From the Editor

Debu Tripathy, MD
The May issue of AJHO highlights how progress in one type of malignancy can inform another. This is especially important in rarer cancers, so called “orphan diseases,” where the body of literature and number of patients available for trials are quite low and limits the generation of definitive recommendations and the development of new drugs. The update on acute lymphocytic leukemia (ALL) by Drs Short and Jabbour highlights the developments and current base of evidence with newer therapies, in particular, the importance of targeting CD20 with rituximab. Further emphasis on the importance of this target comes from the development and approval of other anti-CD20 antibodies. This was initially witnessed by the sweeping change in the management of B-cell malignancies, starting with B-cell lymphomas, extending to chronic and acute B-cell leukemias.
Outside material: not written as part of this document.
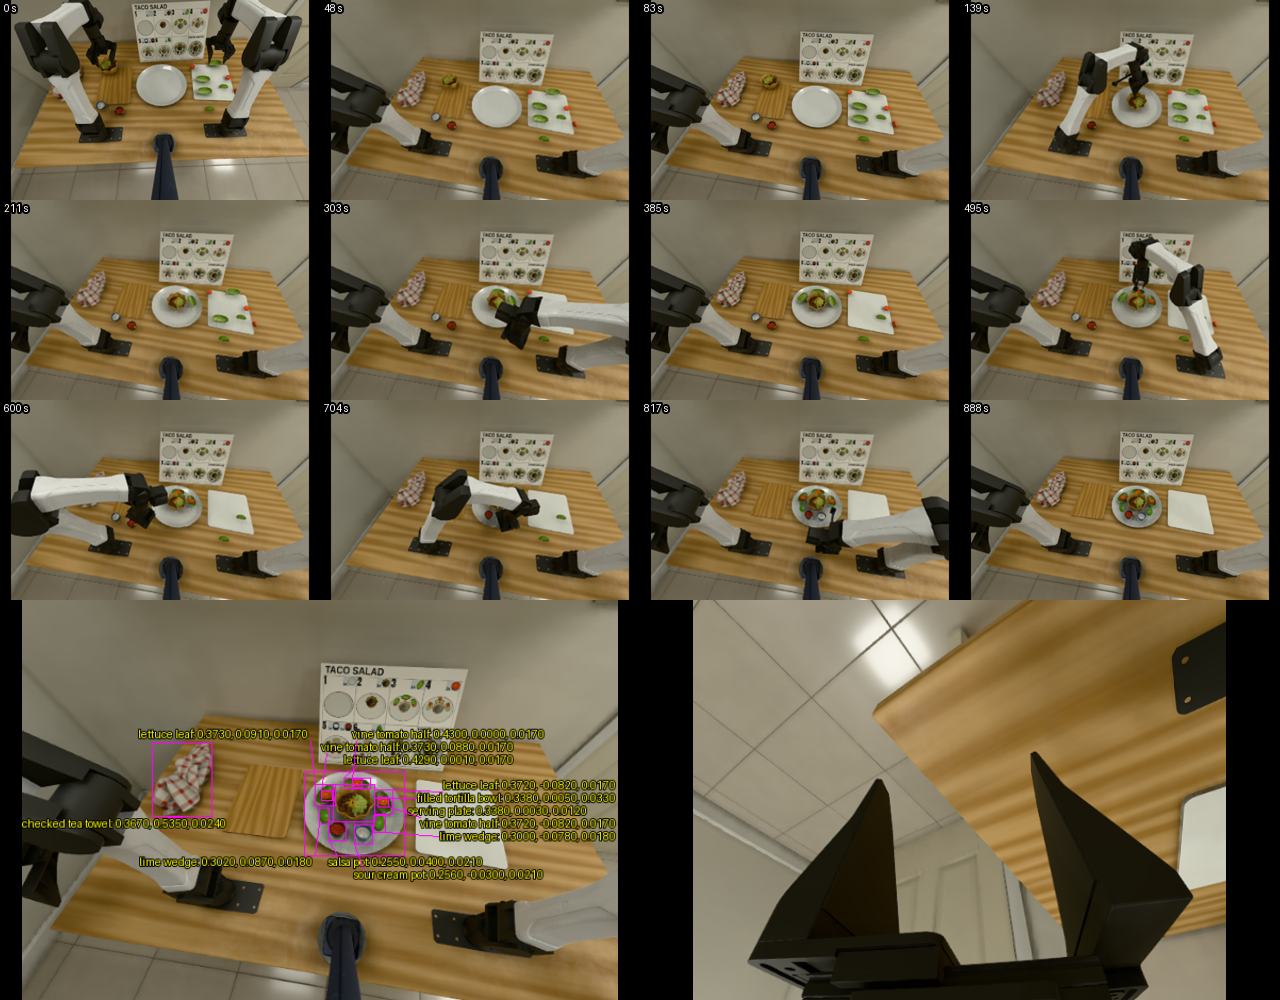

More recently, as described by Dr Gertz in an accompanying review on Waldenström macroglobulinemia (WM), rituximab is now being used as a part of combination therapy effectively for this disease, long marked by its inexorable progression and refractoriness to therapy. Other examples of drugs imported for use in WM from other B-cell-derived malignancies include bendamustine, approved for CLL and relapsed lymphoma, the Bruton tyrosine kinase inhibitor ibrutinib for mantle cell lymphoma and CLL, as well as bortezomib and lenalidomide approved for multiple myeloma. In fact, the approval of ibrutinib for WM would not have been possible without the information from other diseases, as the basis for its accelerated approval for WM was a phase II trial with only 63 patients. Ibrutinib is the only FDA approved drug specifically for WM (even though as pointed out in the WM review, many other standards exist), so it is likely that additional drug approvals for this disease will emanate from other cancers of similar lineage.

This brings us back to the review of new active drugs for ALL—other CD20 antibodies such as ofatumumab, the anti-CD19 bispecific T-cell engager blinatumomab, and the anti-CD22 antibody-drug conjugate inotuzumab ozogamicin. All these antigens are also expressed on WM. This along with drugs tested successfully for more common B-cell malignancies may hold promise for WM and also be relevant across a spectrum of these related diseases. Hopefully, these examples will be repeated for other orphan cancers—this will require the continuation of robust drug development in general with cross-communication across expertise in other cancers, dedication to continued innovation with smaller and smarter trials for rarer malignancies and special pathways through the FDA.